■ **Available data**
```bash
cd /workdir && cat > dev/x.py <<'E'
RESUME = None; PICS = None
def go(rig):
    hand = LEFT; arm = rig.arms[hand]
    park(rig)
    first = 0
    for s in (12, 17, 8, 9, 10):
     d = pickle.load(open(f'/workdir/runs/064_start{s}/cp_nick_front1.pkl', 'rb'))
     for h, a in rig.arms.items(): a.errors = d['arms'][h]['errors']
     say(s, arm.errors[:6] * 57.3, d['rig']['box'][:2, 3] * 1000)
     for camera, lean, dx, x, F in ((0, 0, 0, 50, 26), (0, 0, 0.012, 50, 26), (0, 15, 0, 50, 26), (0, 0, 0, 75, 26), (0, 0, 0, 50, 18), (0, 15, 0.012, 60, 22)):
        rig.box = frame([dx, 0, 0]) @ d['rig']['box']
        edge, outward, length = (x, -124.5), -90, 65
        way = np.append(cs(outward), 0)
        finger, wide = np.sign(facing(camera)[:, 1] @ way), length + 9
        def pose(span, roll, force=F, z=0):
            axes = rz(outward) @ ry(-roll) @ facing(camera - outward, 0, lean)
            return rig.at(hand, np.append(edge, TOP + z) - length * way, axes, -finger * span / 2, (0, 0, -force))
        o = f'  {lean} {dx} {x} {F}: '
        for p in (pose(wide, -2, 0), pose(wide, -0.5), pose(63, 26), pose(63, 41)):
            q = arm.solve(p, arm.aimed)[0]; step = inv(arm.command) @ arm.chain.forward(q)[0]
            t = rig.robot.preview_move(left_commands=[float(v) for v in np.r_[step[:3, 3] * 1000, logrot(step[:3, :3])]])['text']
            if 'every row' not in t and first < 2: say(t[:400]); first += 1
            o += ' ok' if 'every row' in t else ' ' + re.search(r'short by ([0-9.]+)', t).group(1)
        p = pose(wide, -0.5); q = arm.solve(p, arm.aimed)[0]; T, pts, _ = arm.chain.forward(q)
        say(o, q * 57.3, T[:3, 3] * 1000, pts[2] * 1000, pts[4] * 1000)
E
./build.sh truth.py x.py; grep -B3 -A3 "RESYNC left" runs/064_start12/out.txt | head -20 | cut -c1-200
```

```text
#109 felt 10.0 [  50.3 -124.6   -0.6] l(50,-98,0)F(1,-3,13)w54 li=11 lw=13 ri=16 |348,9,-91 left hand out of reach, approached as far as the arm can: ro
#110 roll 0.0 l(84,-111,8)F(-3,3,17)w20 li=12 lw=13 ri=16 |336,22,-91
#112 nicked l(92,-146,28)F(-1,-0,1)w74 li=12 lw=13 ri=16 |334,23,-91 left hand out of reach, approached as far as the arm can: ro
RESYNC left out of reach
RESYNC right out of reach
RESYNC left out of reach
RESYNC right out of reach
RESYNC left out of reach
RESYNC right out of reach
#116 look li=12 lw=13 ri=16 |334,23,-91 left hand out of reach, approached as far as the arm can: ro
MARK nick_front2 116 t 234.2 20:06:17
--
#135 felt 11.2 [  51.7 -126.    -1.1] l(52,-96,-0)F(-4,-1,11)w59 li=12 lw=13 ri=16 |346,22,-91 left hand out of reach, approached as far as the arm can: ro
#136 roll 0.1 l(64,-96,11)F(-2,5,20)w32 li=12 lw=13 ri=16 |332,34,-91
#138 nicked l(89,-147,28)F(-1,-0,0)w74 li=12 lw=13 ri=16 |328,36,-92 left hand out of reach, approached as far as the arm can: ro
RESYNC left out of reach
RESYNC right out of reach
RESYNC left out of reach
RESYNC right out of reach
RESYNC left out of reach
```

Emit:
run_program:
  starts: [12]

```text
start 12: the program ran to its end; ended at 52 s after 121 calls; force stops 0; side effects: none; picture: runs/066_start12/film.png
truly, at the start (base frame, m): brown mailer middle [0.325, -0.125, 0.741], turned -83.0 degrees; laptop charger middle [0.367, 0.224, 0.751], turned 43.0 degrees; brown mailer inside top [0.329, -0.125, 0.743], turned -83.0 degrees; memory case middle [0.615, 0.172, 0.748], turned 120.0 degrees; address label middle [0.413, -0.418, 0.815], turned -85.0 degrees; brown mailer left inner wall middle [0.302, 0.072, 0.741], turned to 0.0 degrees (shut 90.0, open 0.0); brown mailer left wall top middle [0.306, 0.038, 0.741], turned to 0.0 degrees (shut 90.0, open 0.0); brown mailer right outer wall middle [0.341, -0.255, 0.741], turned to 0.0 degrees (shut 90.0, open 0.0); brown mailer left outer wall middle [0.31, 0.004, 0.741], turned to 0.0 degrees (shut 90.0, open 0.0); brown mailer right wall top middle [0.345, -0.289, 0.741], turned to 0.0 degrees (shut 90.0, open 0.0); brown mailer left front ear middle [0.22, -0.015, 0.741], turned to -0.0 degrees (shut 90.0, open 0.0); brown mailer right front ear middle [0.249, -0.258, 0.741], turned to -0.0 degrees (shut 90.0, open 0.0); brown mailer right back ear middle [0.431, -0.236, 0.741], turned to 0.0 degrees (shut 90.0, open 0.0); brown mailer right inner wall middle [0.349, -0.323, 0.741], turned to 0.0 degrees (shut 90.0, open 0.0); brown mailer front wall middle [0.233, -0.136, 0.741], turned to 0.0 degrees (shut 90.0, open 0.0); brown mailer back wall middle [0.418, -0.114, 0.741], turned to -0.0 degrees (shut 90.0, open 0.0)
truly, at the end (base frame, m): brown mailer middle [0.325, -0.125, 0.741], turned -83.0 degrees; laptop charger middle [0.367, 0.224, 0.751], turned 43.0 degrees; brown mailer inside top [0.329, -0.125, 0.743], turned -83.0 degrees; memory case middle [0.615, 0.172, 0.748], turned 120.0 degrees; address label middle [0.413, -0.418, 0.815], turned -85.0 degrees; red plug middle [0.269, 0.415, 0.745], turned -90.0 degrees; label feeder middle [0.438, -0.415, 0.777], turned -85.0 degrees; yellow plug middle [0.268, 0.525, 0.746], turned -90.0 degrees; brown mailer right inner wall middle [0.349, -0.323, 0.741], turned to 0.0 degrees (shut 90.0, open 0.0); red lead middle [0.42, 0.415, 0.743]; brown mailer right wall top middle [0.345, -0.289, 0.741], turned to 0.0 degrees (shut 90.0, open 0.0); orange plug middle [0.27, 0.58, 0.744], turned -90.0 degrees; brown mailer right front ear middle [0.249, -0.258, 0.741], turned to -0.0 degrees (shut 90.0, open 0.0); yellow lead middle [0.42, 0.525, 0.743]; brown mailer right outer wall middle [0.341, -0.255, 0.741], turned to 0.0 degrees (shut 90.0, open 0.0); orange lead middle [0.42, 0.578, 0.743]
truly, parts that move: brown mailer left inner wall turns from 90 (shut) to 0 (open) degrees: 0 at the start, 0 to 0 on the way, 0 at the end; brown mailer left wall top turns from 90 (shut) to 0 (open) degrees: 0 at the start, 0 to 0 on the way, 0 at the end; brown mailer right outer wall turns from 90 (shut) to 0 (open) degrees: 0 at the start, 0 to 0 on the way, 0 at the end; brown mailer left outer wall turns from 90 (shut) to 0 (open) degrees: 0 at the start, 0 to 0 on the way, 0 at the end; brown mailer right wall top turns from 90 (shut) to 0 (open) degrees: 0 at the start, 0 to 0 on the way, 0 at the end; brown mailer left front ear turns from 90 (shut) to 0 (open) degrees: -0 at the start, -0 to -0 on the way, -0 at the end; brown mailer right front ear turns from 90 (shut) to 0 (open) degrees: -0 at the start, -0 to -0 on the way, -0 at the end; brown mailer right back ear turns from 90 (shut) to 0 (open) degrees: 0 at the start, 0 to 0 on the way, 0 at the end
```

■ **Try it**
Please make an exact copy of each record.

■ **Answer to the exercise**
```bash
cd /workdir && cat > dev/x.py <<'E'
RESUME = None; PICS = None
def go(rig):
    hand = LEFT; arm = rig.arms[hand]
    park(rig)
    first = 0
    for s in (12, 17, 8, 9, 10):
     d = pickle.load(open(f'/workdir/runs/064_start{s}/cp_nick_front1.pkl', 'rb'))
     for h, a in rig.arms.items(): a.errors = d['arms'][h]['errors']
     say(s, arm.errors[:6] * 57.3, d['rig']['box'][:2, 3] * 1000)
     for camera, lean, dx, x, F in ((0, 0, 0, 50, 26), (0, 0, 0.012, 50, 26), (0, 15, 0, 50, 26), (0, 0, 0, 75, 26), (0, 0, 0, 50, 18), (0, 15, 0.012, 60, 22)):
        rig.box = frame([dx, 0, 0]) @ d['rig']['box']
        edge, outward, length = (x, -124.5), -90, 65
        way = np.append(cs(outward), 0)
        finger, wide = np.sign(facing(camera)[:, 1] @ way), length + 9
        def pose(span, roll, force=F, z=0):
            axes = rz(outward) @ ry(-roll) @ facing(camera - outward, 0, lean)
            return rig.at(hand, np.append(edge, TOP + z) - length * way, axes, -finger * span / 2, (0, 0, -force))
        o = f'  {lean} {dx} {x} {F}: '
        for p in (pose(wide, -2, 0), pose(wide, -0.5), pose(63, 26), pose(63, 41)):
            q = arm.solve(p, arm.aimed)[0]; step = inv(arm.command) @ arm.chain.forward(q)[0]
            t = rig.robot.preview_move(left_commands=[float(v) for v in np.r_[step[:3, 3] * 1000, logrot(step[:3, :3])]])['text']
            if 'every row' not in t and first < 2: say(t[:400]); first += 1
            o += ' ok' if 'every row' in t else ' ' + re.search(r'short by ([0-9.]+)', t).group(1)
        p = pose(wide, -0.5); q = arm.solve(p, arm.aimed)[0]; T, pts, _ = arm.chain.forward(q)
        say(o, q * 57.3, T[:3, 3] * 1000, pts[2] * 1000, pts[4] * 1000)
E
./build.sh truth.py x.py; grep -B3 -A3 "RESYNC left" runs/064_start12/out.txt | head -20 | cut -c1-200
```

```text
#109 felt 10.0 [  50.3 -124.6   -0.6] l(50,-98,0)F(1,-3,13)w54 li=11 lw=13 ri=16 |348,9,-91 left hand out of reach, approached as far as the arm can: ro
#110 roll 0.0 l(84,-111,8)F(-3,3,17)w20 li=12 lw=13 ri=16 |336,22,-91
#112 nicked l(92,-146,28)F(-1,-0,1)w74 li=12 lw=13 ri=16 |334,23,-91 left hand out of reach, approached as far as the arm can: ro
RESYNC left out of reach
RESYNC right out of reach
RESYNC left out of reach
RESYNC right out of reach
RESYNC left out of reach
RESYNC right out of reach
#116 look li=12 lw=13 ri=16 |334,23,-91 left hand out of reach, approached as far as the arm can: ro
MARK nick_front2 116 t 234.2 20:06:17
--
#135 felt 11.2 [  51.7 -126.    -1.1] l(52,-96,-0)F(-4,-1,11)w59 li=12 lw=13 ri=16 |346,22,-91 left hand out of reach, approached as far as the arm can: ro
#136 roll 0.1 l(64,-96,11)F(-2,5,20)w32 li=12 lw=13 ri=16 |332,34,-91
#138 nicked l(89,-147,28)F(-1,-0,0)w74 li=12 lw=13 ri=16 |328,36,-92 left hand out of reach, approached as far as the arm can: ro
RESYNC left out of reach
RESYNC right out of reach
RESYNC left out of reach
RESYNC right out of reach
RESYNC left out of reach
```

Emit:
run_program:
  starts: [12]

```text
start 12: the program ran to its end; ended at 52 s after 121 calls; force stops 0; side effects: none; picture: runs/066_start12/film.png
truly, at the start (base frame, m): brown mailer middle [0.325, -0.125, 0.741], turned -83.0 degrees; laptop charger middle [0.367, 0.224, 0.751], turned 43.0 degrees; brown mailer inside top [0.329, -0.125, 0.743], turned -83.0 degrees; memory case middle [0.615, 0.172, 0.748], turned 120.0 degrees; address label middle [0.413, -0.418, 0.815], turned -85.0 degrees; brown mailer left inner wall middle [0.302, 0.072, 0.741], turned to 0.0 degrees (shut 90.0, open 0.0); brown mailer left wall top middle [0.306, 0.038, 0.741], turned to 0.0 degrees (shut 90.0, open 0.0); brown mailer right outer wall middle [0.341, -0.255, 0.741], turned to 0.0 degrees (shut 90.0, open 0.0); brown mailer left outer wall middle [0.31, 0.004, 0.741], turned to 0.0 degrees (shut 90.0, open 0.0); brown mailer right wall top middle [0.345, -0.289, 0.741], turned to 0.0 degrees (shut 90.0, open 0.0); brown mailer left front ear middle [0.22, -0.015, 0.741], turned to -0.0 degrees (shut 90.0, open 0.0); brown mailer right front ear middle [0.249, -0.258, 0.741], turned to -0.0 degrees (shut 90.0, open 0.0); brown mailer right back ear middle [0.431, -0.236, 0.741], turned to 0.0 degrees (shut 90.0, open 0.0); brown mailer right inner wall middle [0.349, -0.323, 0.741], turned to 0.0 degrees (shut 90.0, open 0.0); brown mailer front wall middle [0.233, -0.136, 0.741], turned to 0.0 degrees (shut 90.0, open 0.0); brown mailer back wall middle [0.418, -0.114, 0.741], turned to -0.0 degrees (shut 90.0, open 0.0)
truly, at the end (base frame, m): brown mailer middle [0.325, -0.125, 0.741], turned -83.0 degrees; laptop charger middle [0.367, 0.224, 0.751], turned 43.0 degrees; brown mailer inside top [0.329, -0.125, 0.743], turned -83.0 degrees; memory case middle [0.615, 0.172, 0.748], turned 120.0 degrees; address label middle [0.413, -0.418, 0.815], turned -85.0 degrees; red plug middle [0.269, 0.415, 0.745], turned -90.0 degrees; label feeder middle [0.438, -0.415, 0.777], turned -85.0 degrees; yellow plug middle [0.268, 0.525, 0.746], turned -90.0 degrees; brown mailer right inner wall middle [0.349, -0.323, 0.741], turned to 0.0 degrees (shut 90.0, open 0.0); red lead middle [0.42, 0.415, 0.743]; brown mailer right wall top middle [0.345, -0.289, 0.741], turned to 0.0 degrees (shut 90.0, open 0.0); orange plug middle [0.27, 0.58, 0.744], turned -90.0 degrees; brown mailer right front ear middle [0.249, -0.258, 0.741], turned to -0.0 degrees (shut 90.0, open 0.0); yellow lead middle [0.42, 0.525, 0.743]; brown mailer right outer wall middle [0.341, -0.255, 0.741], turned to 0.0 degrees (shut 90.0, open 0.0); orange lead middle [0.42, 0.578, 0.743]
truly, parts that move: brown mailer left inner wall turns from 90 (shut) to 0 (open) degrees: 0 at the start, 0 to 0 on the way, 0 at the end; brown mailer left wall top turns from 90 (shut) to 0 (open) degrees: 0 at the start, 0 to 0 on the way, 0 at the end; brown mailer right outer wall turns from 90 (shut) to 0 (open) degrees: 0 at the start, 0 to 0 on the way, 0 at the end; brown mailer left outer wall turns from 90 (shut) to 0 (open) degrees: 0 at the start, 0 to 0 on the way, 0 at the end; brown mailer right wall top turns from 90 (shut) to 0 (open) degrees: 0 at the start, 0 to 0 on the way, 0 at the end; brown mailer left front ear turns from 90 (shut) to 0 (open) degrees: -0 at the start, -0 to -0 on the way, -0 at the end; brown mailer right front ear turns from 90 (shut) to 0 (open) degrees: -0 at the start, -0 to -0 on the way, -0 at the end; brown mailer right back ear turns from 90 (shut) to 0 (open) degrees: 0 at the start, 0 to 0 on the way, 0 at the end
```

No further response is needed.